Arsene argued that, ‘if you want to attract the best players, they don’t ask if you won the League Cup, they ask if you play in the Champions League’. It cannot be argued that the top players wish to play in the Champions League, but surely to win trophies is the real desire for Europe’s elite, even the cups. After they retire and look back on their career, would the average player be happier to have seven seasons in the Champions League or a few FA Cups to their name?

The answer to this is perhaps best shown in the exodus of star players from Arsenal including Ashley Cole, Gael Clichy, Samir Nasri, Cesc Fabregas, Alex Song and Van Persie. All these players left despite Arsenal’s qualification for the Champions League and all (except this summer transfers Van Persie and Song) have gone on to win trophies.

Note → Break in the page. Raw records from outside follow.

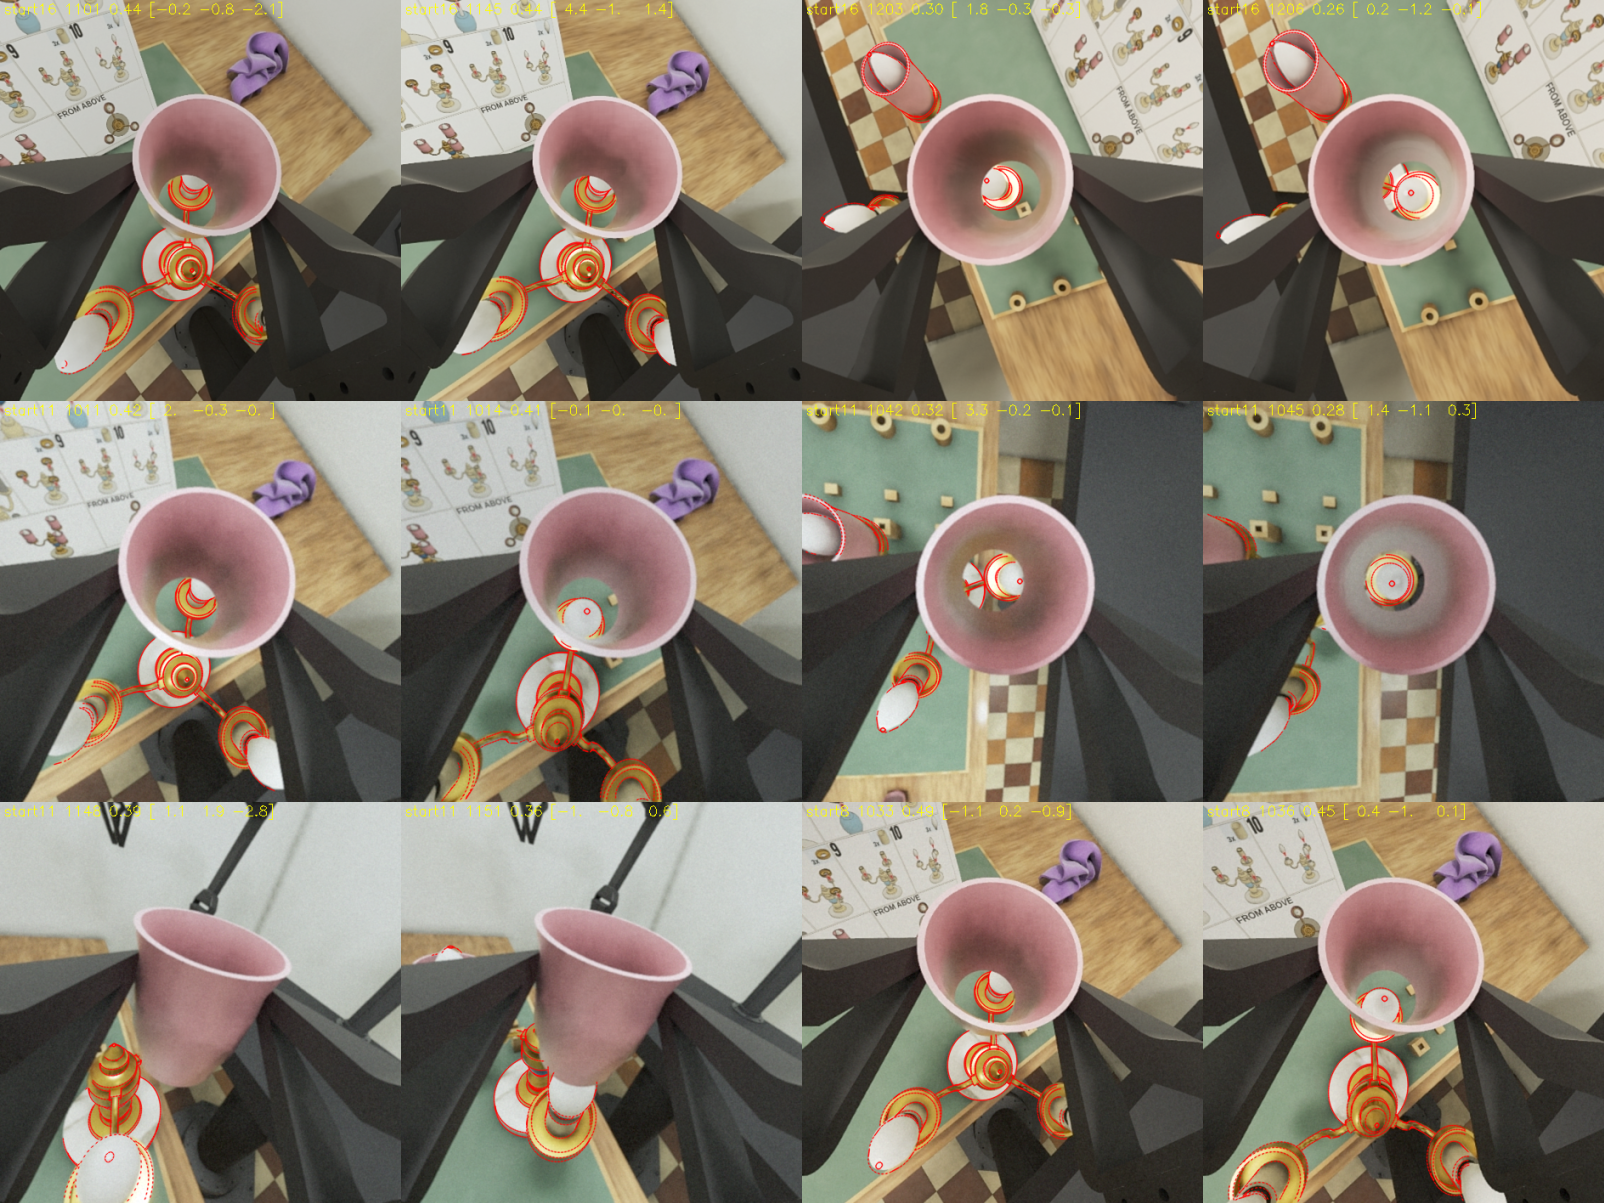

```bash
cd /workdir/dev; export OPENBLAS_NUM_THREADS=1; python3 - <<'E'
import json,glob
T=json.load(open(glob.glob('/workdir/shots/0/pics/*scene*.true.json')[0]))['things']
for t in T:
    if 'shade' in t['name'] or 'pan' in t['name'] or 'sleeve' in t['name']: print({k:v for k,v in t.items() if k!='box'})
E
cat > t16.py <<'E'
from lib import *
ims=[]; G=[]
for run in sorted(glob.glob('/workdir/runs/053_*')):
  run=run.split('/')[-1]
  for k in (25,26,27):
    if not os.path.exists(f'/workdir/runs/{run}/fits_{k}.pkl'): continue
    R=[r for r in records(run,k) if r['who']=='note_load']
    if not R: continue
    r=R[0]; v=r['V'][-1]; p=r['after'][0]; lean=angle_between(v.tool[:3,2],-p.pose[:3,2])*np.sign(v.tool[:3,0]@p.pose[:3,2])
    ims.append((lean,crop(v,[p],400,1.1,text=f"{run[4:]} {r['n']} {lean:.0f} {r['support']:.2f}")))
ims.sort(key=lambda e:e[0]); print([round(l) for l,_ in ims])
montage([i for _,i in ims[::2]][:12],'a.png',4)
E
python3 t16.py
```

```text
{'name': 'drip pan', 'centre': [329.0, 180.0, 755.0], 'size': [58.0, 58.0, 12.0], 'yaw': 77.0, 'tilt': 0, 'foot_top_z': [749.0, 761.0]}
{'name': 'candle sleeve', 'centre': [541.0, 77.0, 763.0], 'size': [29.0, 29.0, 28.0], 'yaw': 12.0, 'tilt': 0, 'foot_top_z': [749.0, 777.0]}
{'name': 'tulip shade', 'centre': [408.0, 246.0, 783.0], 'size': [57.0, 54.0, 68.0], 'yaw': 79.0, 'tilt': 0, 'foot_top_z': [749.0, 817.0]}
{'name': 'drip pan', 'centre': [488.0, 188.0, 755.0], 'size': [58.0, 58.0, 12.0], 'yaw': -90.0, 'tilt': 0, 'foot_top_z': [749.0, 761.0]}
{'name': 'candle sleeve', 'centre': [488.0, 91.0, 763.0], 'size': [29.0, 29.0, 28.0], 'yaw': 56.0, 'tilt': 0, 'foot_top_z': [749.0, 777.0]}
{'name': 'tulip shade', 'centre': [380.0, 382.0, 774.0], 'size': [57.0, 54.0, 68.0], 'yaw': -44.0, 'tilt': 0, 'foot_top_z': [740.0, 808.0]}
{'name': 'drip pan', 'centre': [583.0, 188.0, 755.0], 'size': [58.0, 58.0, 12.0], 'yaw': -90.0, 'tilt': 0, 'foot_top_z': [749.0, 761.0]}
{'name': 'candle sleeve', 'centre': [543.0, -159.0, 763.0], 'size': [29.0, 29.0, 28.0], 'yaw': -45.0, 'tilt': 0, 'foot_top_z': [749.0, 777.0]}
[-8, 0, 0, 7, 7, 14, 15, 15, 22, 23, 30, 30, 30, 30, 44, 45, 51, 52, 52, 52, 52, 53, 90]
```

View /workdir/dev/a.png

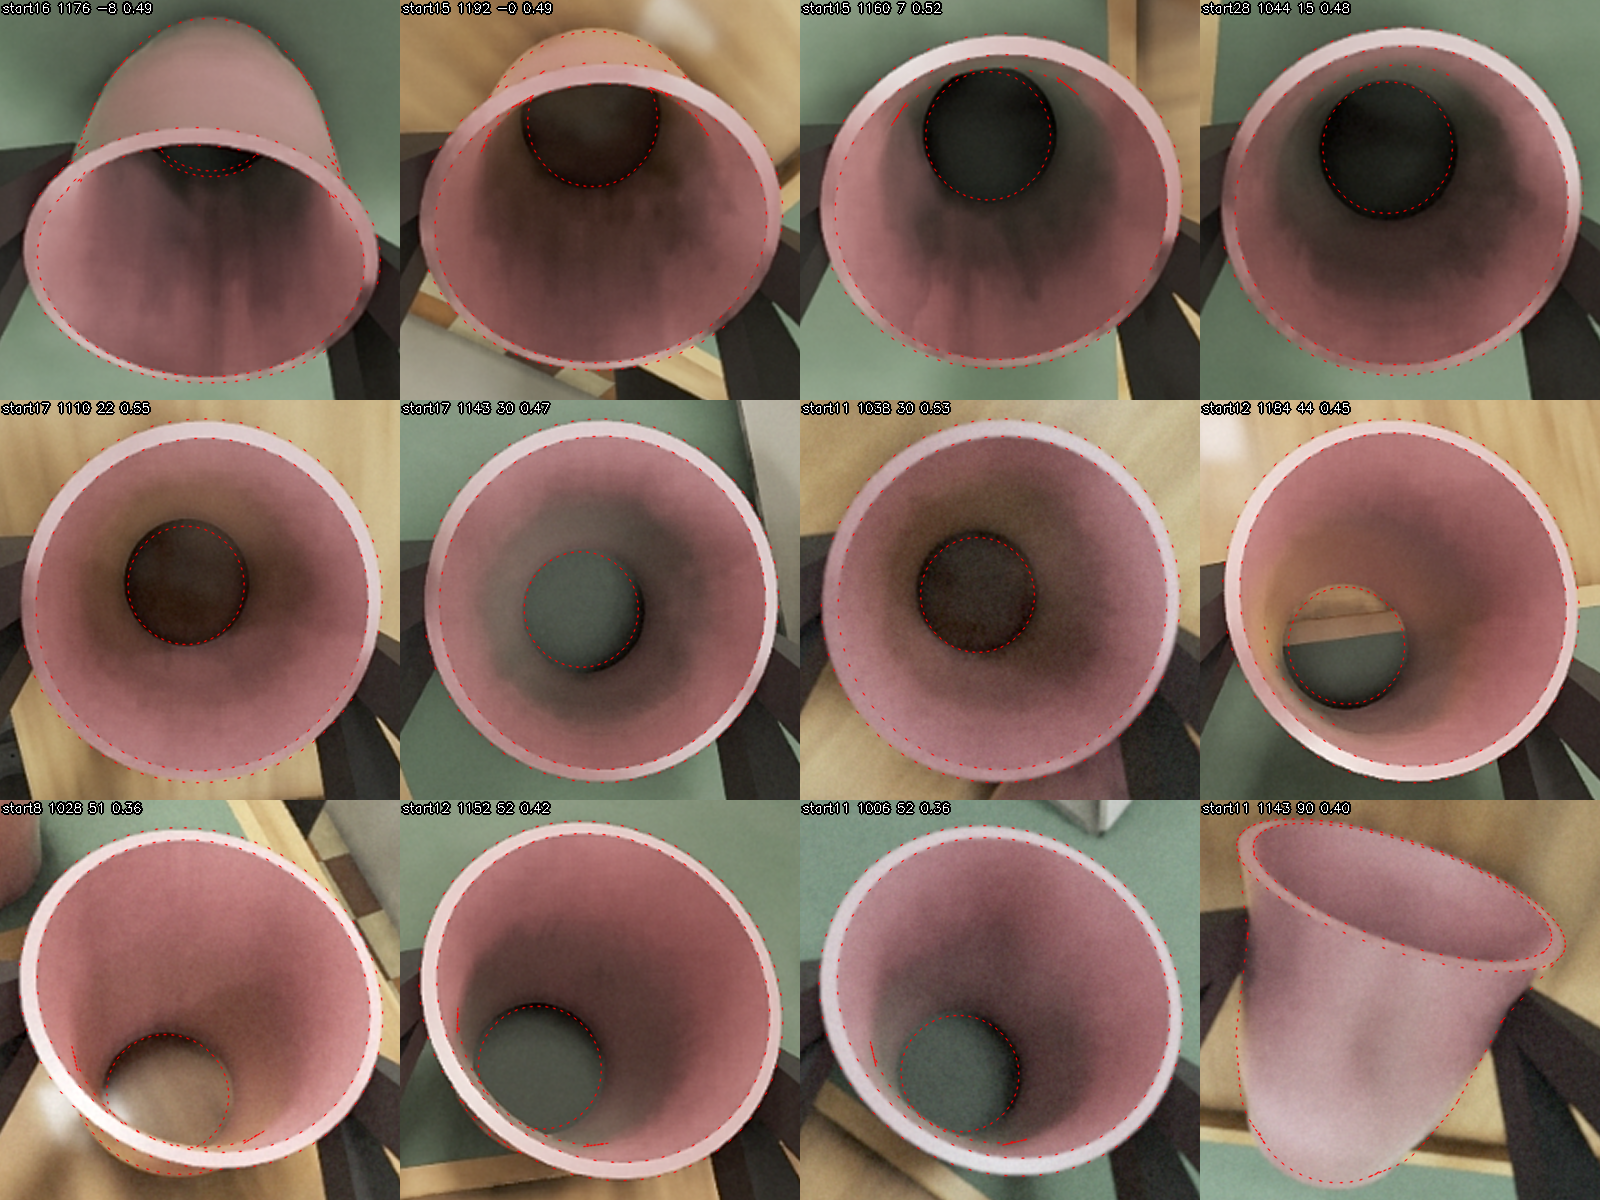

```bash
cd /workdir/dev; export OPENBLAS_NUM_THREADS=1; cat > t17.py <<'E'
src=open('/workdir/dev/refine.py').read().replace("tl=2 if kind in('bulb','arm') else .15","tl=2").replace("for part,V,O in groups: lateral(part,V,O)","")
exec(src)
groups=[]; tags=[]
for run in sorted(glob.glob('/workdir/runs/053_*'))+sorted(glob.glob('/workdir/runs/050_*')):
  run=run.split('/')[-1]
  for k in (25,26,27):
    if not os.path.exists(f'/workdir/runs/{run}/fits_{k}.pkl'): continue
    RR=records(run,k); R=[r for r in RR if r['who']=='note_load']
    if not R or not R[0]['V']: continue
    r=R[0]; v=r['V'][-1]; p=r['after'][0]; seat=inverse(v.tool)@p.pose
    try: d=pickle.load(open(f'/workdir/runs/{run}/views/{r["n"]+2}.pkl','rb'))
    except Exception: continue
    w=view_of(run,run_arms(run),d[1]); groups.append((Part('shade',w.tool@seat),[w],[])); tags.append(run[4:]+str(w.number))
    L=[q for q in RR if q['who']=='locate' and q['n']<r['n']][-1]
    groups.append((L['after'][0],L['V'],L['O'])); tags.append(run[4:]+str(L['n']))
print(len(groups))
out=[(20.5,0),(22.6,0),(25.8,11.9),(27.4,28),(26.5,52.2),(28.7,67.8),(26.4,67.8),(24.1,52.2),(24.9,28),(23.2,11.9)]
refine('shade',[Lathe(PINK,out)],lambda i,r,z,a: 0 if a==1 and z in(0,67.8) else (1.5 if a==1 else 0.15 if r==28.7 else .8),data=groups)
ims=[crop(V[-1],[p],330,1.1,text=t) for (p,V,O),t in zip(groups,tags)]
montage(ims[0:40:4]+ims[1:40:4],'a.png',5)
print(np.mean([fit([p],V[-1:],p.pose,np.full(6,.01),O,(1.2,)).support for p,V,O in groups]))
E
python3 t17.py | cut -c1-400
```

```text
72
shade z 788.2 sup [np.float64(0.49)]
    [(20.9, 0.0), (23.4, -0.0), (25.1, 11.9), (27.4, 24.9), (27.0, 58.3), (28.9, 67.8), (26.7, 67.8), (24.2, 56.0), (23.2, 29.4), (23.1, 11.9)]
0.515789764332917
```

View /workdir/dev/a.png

Whether Arsenal fans agree is another matter, but it is clear that if Arsene ends this season without any trophies, for the eighth year in a row, but qualifies for the Champions League, he will deem the year a success for his team.

Contrast this with the case of Manchester City. They, with the aid a few hundred million pounds of investment, have in the time since Arsenal last won a trophy developed from a mid-table to relegation-fighting team into one of Europe’s elite clubs.

Such is their turnaround, that their supposed ‘underperformance’ in this year’s Champions League group stages has been met with great derision from fans and pundits alike. Rather than marvel at the fact this team has come so far, so quickly, the expectation is for City to reach the Knockout Stages.  That is what now counts as success, and anything less would be cause of shame for the club. Rewind a few short years ago and scrambling a UEFA Cup place via the Fair Play award was an achievement and a cause of great jubilation for the City faithful.

This shows how quickly the landscape of fans expectations and measures for success can change in modern football. Many will point to the extreme influx of money as the cause of this – best shown in the Manchester City example. And many fans would argue that great investment would curb the downward trend of Arsenal’s expectations. However, a note of caution must be taken with this approach, as Liverpool can attest. Hundreds of millions of investment has been met with relatively Premier League stagnancy for the Merseyside team, showing how money on its own doesn’t solve everything.

Arsene Wenger is undoubtedly one of the finest managers of his generation. But these comments depict a man not only slipping away from competing at the very top level, but more poignantly one that is settling for just that. Listing a top four finish as an achievement was probably intended to promote the strength of the Premier League. However, his words came across as more of an admission that his club now has lesser targets than the likes of Manchester United, Chelsea and the emerging Manchester City.